LA PRACTICA DEL TAEWKONDO EN FAMILIA

 

Este año se va cumplir siete años de mi regreso al camino del TAEKOWNDO, el cual ha generado encontrados sentimientos en mi persona, propios de un practicante de cuarenta años, desde alegrías, angustias, dolor, hasta una gran satisfacción de haber alcanzo metas que jamás pensé que podrían sobrevenir, pero uno de ellas superó todas mis expectativas, recorrer el mismo camino conjuntamente con mis hijos y mi esposa, no solo como familia sino como practicante.
La razón de esta afirmación es porque la vida de un practicante de arte marcial, no se circunscribe a la práctica en un dojan, sino que las enseñanzas que del mismo emanan se traslada a la vida diaria, con la implicancia que incide respetar los valores que día a día nuestra arte pregona.

Es así que desde que mis hijos como mi esposa adoptaron la decisión de iniciar este camino, lo primero que intente transmitirle es que el arte marcial no se circunscribe a un simple sucesión de golpes y patadas cuyo único propósito es destruir al objetivo al cual van dirigidos, o demostrar que el conocimiento de esas técnicas otorga a cada uno una superioridad física sobre sus posibles oponentes, sino que más allá de su contenido bélico, poseen un halo que representa el espíritu de lo inmaterial, del sentimiento, del afecto, de la improvisación y de la creatividad, incluyendo en todo lo concerniente a la moral, la disciplina la justicia y la ética, es decir, principios y valores que deben siempre acompañar al practicante, de allí que por su exigencia muchos inician y pocos continúan.

Evacuada esta instancia, y comprendiendo este alcance, -acorde a sus edades y capacidades de entendimiento- aceptaron iniciar este camino.

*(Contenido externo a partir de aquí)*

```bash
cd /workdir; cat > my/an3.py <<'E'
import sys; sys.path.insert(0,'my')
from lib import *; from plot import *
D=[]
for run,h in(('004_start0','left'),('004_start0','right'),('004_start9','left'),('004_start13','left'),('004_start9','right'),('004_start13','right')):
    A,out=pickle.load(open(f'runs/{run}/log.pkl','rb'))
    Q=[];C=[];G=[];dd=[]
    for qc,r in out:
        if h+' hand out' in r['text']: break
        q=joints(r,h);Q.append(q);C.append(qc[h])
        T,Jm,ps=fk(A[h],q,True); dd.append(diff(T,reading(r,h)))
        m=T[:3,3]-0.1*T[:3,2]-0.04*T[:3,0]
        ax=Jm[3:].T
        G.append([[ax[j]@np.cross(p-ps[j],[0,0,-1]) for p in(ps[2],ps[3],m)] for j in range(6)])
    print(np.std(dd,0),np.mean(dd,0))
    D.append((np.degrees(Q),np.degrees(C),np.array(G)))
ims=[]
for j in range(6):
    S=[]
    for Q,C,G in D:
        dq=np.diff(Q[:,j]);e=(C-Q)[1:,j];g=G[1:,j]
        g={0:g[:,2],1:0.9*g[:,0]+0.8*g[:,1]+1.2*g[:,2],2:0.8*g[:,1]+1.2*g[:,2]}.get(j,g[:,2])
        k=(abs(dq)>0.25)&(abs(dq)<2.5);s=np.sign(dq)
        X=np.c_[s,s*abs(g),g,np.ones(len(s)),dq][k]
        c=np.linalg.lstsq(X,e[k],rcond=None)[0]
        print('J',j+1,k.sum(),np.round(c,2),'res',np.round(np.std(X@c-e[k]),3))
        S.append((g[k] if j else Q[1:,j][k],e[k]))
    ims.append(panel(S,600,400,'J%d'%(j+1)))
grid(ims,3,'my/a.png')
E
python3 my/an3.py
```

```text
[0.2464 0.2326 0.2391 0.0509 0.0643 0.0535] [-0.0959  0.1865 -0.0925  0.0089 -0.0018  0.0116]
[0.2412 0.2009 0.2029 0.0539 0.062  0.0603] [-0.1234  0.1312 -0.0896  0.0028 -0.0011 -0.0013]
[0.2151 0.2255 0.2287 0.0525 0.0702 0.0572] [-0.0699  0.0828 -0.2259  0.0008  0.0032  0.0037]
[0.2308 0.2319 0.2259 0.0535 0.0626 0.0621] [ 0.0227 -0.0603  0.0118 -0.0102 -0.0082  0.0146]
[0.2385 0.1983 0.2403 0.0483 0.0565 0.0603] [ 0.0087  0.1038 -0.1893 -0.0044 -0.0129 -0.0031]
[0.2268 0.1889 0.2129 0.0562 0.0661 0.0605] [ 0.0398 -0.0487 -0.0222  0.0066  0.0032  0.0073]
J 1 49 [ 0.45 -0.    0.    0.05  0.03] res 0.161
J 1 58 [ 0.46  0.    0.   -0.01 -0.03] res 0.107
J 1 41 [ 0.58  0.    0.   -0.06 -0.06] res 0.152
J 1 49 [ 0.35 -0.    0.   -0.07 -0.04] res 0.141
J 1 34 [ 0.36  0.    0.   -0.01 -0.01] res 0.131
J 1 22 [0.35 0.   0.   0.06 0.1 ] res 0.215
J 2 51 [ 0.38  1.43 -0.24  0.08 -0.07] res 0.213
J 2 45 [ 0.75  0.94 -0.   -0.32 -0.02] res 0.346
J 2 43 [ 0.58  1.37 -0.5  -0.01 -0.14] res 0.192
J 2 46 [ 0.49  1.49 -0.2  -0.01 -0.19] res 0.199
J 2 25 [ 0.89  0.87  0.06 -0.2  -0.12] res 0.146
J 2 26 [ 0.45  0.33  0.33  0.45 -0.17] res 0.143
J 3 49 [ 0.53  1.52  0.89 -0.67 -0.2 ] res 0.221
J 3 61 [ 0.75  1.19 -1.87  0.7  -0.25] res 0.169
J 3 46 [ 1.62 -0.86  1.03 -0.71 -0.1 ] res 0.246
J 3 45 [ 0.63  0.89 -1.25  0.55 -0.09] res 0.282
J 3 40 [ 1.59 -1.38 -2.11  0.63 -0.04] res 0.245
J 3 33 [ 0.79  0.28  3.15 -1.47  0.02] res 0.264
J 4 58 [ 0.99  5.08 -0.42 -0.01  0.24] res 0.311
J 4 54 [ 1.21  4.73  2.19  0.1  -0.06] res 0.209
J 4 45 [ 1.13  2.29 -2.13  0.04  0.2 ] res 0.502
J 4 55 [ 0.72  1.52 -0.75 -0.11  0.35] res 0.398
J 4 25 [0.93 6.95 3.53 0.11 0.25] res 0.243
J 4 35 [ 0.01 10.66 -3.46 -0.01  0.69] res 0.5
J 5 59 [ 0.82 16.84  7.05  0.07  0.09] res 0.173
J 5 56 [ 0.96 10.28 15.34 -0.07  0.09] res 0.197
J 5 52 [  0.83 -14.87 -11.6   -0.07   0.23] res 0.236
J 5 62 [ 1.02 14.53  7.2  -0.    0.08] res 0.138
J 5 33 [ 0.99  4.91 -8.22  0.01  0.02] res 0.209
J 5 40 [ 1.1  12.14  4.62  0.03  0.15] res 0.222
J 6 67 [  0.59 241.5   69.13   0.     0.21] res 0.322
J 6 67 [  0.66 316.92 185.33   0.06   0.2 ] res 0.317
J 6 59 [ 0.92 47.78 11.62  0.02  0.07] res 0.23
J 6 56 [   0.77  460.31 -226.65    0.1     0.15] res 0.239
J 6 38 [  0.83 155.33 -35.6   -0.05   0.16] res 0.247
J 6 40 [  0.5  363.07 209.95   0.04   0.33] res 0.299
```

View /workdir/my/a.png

A partir de ese momento empezamos a tener los primeros síntomas de practicantes, incorporar en nuestras conversaciones diarias, además del trabajo, de recreaciones, del estudio, el TAEKONWDO. En efecto, sea en el desayuno o en la cena, siempre existió y existe un comentario, extenso o breve pero relacionado a nuestra arte, de lo más simple a lo más profundo como la organización de la practicas, las dificultes en las técnicas, la interrelación con los compañeros a instancia de celebrarse un combate, los cursos y sus finalidades, el interés de enseñanza, ext.

Consecuente con lo expuesto, comenzaron aparecer la necesidad de instrumentar eso valores y principios que del dojan se aprenden pero que en la vida se ejecutan, como ser perseverar en la práctica más allá de nuestro lugar de práctica, sin importar el frio o el calor, el cansancio o el estado de ánimo, el no adoptar la decisiones que afecte nuestra integridad personal, y principalmente en respetar a uno mismo.

Y es aquí, donde pongo acento en la importancia de familia, y lo que la misma genera en forma recíproca entre sus integrantes

MOTIVACION, a instancia de ver a un niño hacer una práctica de adulto, de un adulto esforzándose día a día como un niño ante las dificultades técnicas que por edad son difícil de asimilar y no obstante continua y adolescente que pese a sus dolencias físicas no abandona el camino iniciado.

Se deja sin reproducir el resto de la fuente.